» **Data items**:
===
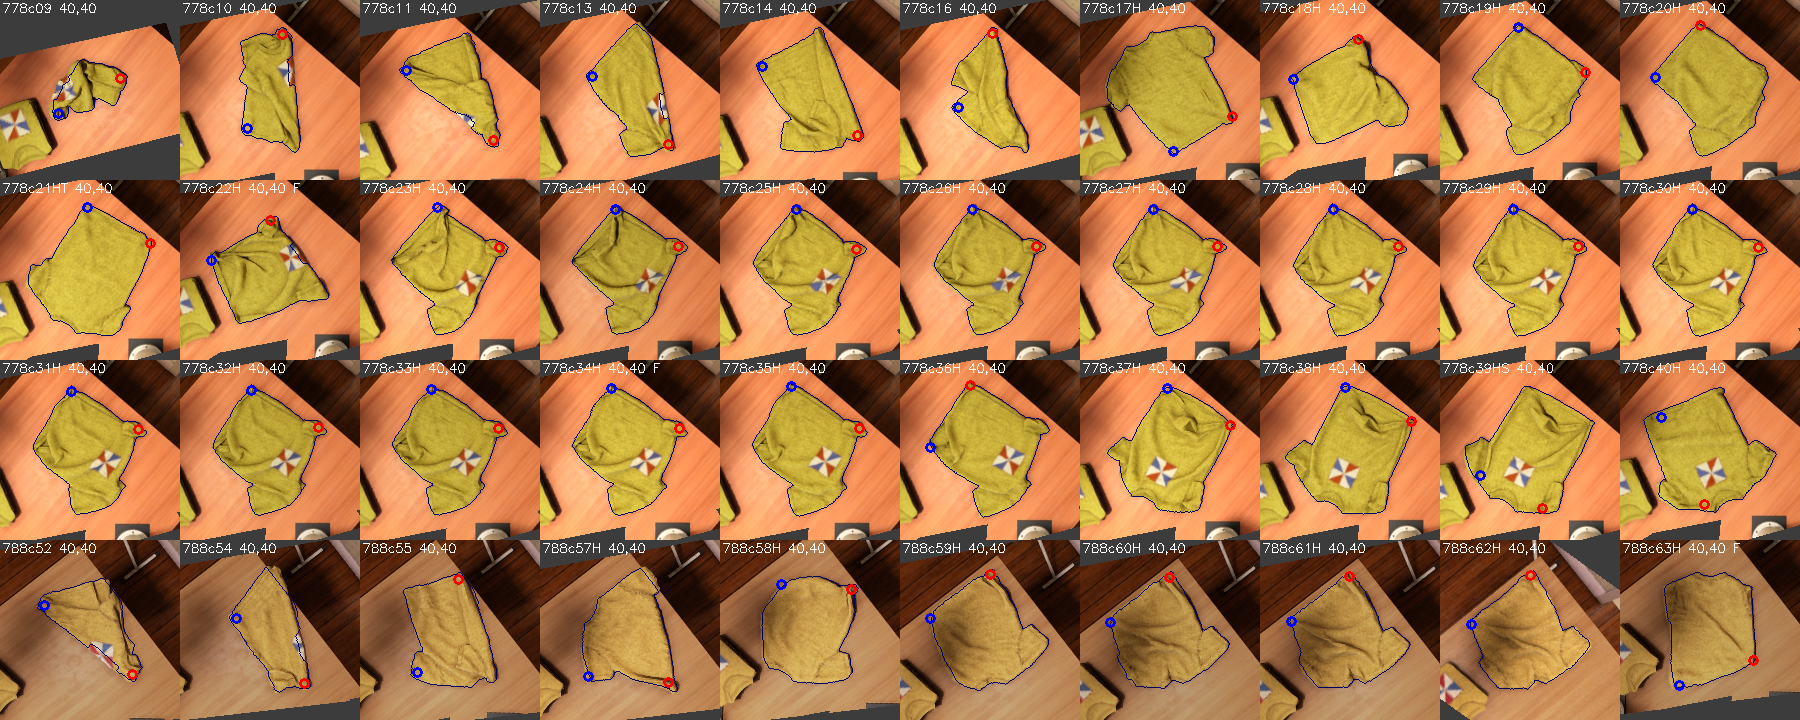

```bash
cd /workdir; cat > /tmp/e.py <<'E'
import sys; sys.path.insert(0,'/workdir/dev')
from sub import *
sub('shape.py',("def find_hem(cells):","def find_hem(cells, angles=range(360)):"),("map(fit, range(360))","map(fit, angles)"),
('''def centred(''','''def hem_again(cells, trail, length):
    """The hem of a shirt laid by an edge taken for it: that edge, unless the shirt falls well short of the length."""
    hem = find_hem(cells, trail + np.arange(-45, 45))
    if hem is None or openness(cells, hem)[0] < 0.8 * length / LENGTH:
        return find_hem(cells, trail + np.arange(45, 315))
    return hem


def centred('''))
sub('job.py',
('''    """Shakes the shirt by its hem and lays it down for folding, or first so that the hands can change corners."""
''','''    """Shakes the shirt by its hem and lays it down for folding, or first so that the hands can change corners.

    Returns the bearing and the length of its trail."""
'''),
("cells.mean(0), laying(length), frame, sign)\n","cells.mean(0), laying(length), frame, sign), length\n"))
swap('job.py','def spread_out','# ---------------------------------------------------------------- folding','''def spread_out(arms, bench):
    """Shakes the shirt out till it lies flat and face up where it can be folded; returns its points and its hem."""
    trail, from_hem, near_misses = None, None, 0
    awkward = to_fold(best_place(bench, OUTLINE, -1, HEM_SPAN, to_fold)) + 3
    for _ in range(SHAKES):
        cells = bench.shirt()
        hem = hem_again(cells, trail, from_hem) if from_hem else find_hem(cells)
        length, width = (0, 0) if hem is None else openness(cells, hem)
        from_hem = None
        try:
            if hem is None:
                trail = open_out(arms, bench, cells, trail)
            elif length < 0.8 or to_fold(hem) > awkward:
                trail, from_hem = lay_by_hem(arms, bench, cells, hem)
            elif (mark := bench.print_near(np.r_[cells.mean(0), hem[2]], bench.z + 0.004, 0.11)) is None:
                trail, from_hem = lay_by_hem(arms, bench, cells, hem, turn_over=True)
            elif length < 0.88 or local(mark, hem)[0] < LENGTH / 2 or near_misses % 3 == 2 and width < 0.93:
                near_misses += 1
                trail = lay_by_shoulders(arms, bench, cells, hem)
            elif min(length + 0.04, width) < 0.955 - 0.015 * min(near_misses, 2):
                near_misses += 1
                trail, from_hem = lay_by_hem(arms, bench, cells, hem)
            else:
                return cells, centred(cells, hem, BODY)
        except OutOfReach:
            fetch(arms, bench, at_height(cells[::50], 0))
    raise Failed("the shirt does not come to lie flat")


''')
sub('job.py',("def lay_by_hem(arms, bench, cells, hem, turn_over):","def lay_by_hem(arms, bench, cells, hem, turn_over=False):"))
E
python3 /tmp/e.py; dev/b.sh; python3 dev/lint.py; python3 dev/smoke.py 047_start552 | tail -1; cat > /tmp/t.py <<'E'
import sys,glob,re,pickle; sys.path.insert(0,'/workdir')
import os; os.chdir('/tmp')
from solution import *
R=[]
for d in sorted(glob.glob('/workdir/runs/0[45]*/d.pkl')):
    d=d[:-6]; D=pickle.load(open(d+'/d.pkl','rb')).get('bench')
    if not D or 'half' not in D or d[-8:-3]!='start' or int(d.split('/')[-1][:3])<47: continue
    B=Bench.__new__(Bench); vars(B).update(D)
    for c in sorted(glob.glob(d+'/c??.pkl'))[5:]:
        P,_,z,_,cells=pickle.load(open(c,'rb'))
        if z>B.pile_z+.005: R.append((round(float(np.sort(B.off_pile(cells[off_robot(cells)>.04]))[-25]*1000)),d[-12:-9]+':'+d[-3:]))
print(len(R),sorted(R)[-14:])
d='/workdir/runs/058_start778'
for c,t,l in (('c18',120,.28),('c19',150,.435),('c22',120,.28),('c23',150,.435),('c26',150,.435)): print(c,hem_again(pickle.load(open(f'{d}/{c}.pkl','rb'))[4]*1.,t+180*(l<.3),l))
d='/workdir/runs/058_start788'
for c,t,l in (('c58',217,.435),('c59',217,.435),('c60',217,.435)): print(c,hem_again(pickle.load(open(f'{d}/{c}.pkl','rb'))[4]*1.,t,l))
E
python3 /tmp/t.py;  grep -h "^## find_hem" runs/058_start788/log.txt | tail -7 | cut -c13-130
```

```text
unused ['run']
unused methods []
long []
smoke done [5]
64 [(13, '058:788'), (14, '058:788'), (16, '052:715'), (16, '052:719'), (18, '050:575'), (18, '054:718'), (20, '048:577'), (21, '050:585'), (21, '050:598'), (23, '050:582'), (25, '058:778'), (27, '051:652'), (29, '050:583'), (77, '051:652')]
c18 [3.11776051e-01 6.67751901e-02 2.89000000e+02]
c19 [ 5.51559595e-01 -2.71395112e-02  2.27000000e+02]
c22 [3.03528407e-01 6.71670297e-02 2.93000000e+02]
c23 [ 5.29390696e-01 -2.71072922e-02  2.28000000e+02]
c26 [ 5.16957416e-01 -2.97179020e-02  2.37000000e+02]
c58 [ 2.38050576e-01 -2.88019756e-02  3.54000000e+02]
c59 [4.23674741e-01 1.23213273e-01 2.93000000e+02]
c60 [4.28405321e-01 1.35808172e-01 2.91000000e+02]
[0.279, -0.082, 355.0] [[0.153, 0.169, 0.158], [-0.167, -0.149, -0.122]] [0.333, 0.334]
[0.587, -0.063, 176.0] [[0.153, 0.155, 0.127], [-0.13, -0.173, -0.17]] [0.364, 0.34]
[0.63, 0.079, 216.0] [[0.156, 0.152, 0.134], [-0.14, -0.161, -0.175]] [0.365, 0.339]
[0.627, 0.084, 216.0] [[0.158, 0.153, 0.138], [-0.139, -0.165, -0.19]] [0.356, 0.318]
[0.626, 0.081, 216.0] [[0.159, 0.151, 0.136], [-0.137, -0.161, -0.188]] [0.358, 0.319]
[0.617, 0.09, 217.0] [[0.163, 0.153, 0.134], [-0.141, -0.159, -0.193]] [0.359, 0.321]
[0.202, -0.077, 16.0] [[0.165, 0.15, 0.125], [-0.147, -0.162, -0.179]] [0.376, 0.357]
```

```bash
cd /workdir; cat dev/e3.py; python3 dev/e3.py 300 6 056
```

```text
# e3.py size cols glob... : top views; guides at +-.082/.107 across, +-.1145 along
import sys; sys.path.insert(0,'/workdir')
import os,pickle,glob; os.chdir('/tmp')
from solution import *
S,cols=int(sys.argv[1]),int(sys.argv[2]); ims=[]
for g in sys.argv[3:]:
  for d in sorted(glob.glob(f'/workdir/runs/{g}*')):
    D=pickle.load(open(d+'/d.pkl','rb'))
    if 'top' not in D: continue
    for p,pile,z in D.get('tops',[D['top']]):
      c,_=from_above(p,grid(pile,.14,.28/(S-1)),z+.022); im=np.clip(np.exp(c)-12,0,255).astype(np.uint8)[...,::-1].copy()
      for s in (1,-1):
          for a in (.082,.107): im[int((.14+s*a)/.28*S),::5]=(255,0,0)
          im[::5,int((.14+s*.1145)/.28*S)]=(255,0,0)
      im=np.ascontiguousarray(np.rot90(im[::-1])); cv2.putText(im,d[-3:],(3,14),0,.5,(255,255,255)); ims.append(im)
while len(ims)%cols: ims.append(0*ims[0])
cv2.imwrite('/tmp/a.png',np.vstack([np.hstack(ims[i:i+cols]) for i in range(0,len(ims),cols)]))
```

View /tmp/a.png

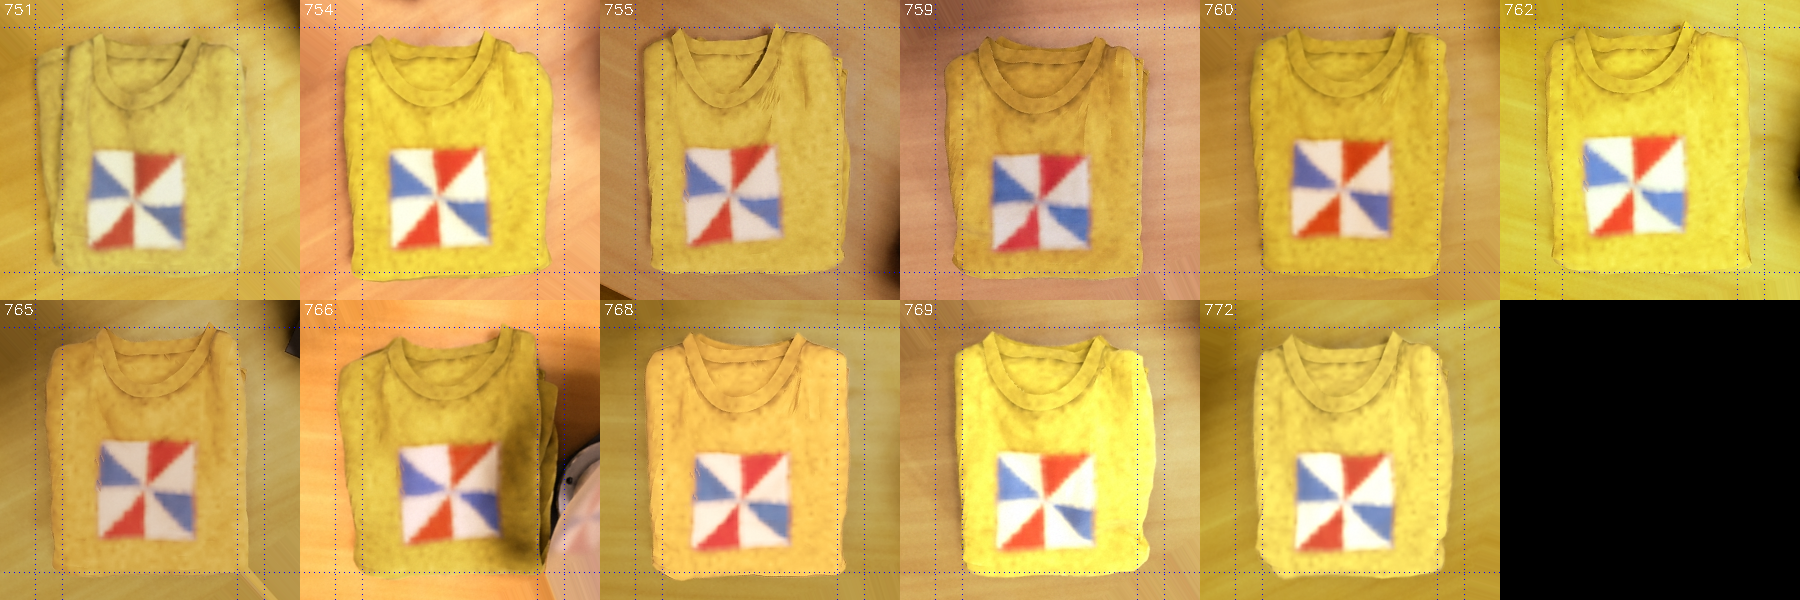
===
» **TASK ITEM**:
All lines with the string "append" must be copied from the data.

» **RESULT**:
        if z>B.pile_z+.005: R.append((round(float(np.sort(B.off_pile(cells[off_robot(cells)>.04]))[-25]*1000)),d[-12:-9]+':'+d[-3:]))
      im=np.ascontiguousarray(np.rot90(im[::-1])); cv2.putText(im,d[-3:],(3,14),0,.5,(255,255,255)); ims.append(im)
while len(ims)%cols: ims.append(0*ims[0])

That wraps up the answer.